Morgan State University

Areas of Expertise: Supply Chain Management, Delivery Coordination, & Blockchain

Maxim A. Bushuev is an associate professor and interim chair of information science and systems at Morgan State University. His research focuses on supply chain delivery performance, analyzed from both the supplier and buyer perspectives, and production planning models that integrate financial elements and multiple objective functions. Bushuev primarily employs stochastic modeling and optimization techniques to address these areas while remaining active in cross-disciplinary collaborations that bridge his core expertise with other fields of study.
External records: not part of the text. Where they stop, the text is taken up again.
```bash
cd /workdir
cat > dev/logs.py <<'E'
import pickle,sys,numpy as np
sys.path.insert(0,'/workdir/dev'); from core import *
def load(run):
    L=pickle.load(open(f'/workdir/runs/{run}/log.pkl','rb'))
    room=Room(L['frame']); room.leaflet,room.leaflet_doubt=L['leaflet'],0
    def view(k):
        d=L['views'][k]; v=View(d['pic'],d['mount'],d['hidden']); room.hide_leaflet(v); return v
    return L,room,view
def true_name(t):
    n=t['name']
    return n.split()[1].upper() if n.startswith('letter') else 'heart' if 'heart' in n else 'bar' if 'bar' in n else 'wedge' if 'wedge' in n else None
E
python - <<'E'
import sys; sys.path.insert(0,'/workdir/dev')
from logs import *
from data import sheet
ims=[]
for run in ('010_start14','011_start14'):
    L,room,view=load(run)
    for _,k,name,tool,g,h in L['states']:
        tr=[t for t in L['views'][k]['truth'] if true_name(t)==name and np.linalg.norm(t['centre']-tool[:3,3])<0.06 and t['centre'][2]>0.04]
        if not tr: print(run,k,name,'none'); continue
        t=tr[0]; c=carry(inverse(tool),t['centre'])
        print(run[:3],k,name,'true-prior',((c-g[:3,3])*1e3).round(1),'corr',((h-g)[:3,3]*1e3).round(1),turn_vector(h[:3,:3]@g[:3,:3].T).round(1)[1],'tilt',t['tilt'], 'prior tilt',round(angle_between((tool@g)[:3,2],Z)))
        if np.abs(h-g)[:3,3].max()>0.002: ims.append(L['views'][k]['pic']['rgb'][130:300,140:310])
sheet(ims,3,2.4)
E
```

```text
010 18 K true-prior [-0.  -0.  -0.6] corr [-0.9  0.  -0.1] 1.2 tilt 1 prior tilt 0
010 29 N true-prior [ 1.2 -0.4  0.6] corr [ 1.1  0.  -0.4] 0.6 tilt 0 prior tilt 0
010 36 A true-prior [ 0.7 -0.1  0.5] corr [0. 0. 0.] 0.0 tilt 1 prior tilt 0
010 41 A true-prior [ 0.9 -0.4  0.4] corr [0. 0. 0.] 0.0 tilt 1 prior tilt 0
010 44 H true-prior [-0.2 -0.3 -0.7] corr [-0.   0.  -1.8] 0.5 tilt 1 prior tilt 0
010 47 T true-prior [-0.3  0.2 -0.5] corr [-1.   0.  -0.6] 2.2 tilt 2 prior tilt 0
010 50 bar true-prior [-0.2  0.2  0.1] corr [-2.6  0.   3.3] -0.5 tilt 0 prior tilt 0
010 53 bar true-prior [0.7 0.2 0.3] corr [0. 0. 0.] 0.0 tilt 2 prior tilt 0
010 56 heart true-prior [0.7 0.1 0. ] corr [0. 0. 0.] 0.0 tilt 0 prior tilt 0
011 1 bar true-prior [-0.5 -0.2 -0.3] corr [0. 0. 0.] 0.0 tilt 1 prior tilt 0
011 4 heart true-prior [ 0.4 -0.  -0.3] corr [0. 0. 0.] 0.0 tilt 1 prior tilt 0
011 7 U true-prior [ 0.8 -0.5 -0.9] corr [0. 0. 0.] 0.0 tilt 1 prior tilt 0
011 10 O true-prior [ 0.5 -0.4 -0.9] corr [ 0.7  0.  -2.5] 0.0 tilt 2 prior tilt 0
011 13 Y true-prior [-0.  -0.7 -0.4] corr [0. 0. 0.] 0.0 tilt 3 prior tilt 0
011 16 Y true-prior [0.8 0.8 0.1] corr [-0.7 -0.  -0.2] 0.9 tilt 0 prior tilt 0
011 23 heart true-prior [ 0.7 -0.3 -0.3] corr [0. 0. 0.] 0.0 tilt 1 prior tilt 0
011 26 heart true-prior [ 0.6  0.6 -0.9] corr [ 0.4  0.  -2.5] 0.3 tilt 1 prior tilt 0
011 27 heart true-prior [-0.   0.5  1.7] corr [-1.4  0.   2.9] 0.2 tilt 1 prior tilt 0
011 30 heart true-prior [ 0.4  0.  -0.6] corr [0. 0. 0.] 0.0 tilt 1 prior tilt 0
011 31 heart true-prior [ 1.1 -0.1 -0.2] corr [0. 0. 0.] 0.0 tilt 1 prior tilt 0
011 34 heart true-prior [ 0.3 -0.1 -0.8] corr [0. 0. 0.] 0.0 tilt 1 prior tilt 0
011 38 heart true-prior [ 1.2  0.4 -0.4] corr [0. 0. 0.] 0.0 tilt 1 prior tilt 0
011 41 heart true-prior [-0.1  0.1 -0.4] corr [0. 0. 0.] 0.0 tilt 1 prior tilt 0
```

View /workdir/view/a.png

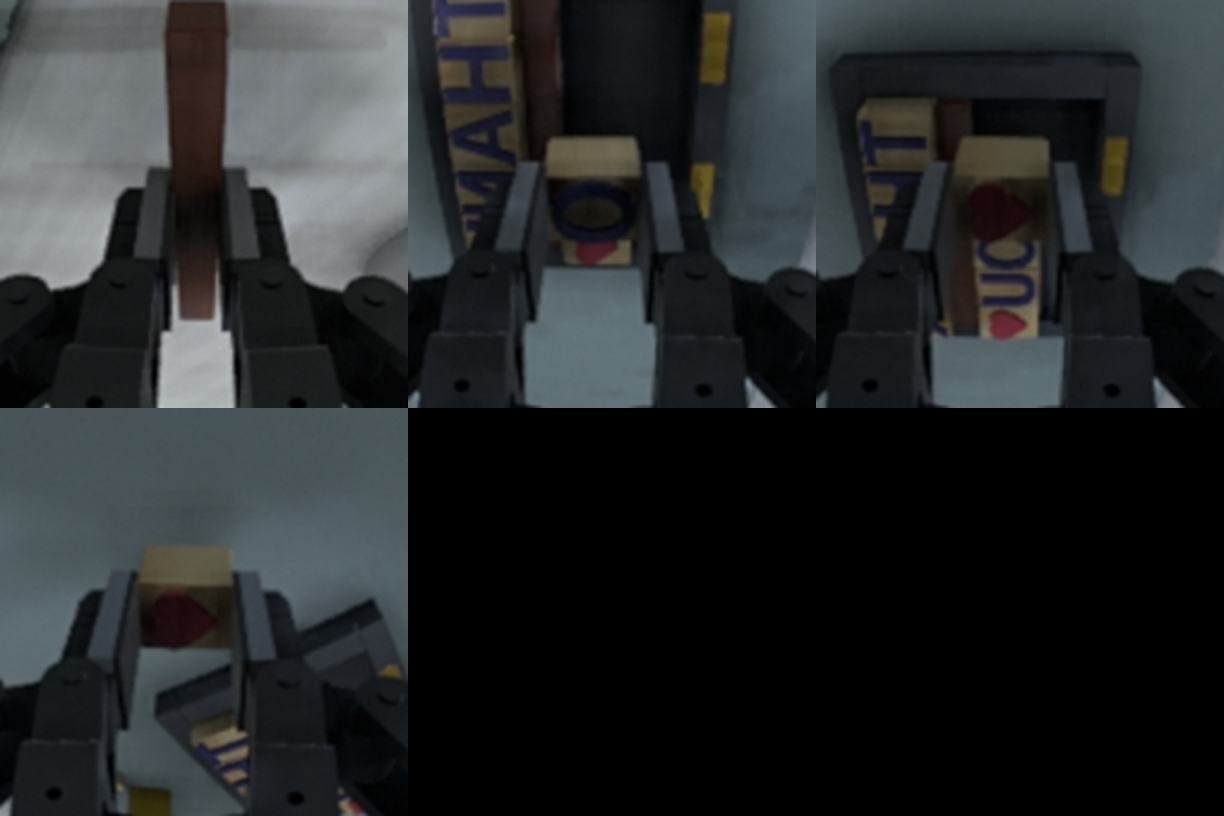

  • Jay R. Brown & Maxim A. Bushuev (2024). Last Mile Delivery with Drones: A Carbon Emissions Comparison. International Journal of Sustainable Transportation

    The development and potential adoption of drones or unmanned aerial vehicles as delivery vehicles creates incredible opportunities and unique challenges for last mile delivery. This research first presents a last mile delivery fleet model with drones that can be further modified and expanded over time. The model shows the optimal number of drones needed based on deterministic or stochastic demand using both traditional charging and battery swapping. The research then compares the carbon emissions of four delivery modes: traditional internal combustion delivery vehicles, all-electric vehicles, plug-in hybrids, and drones within the context of last mile delivery. Findings reveal that the breakdown of carbon emissions by delivery modality depends on parameter assumptions, ambient temperature, delivery radius, electric grid pollution rate, and number of customers.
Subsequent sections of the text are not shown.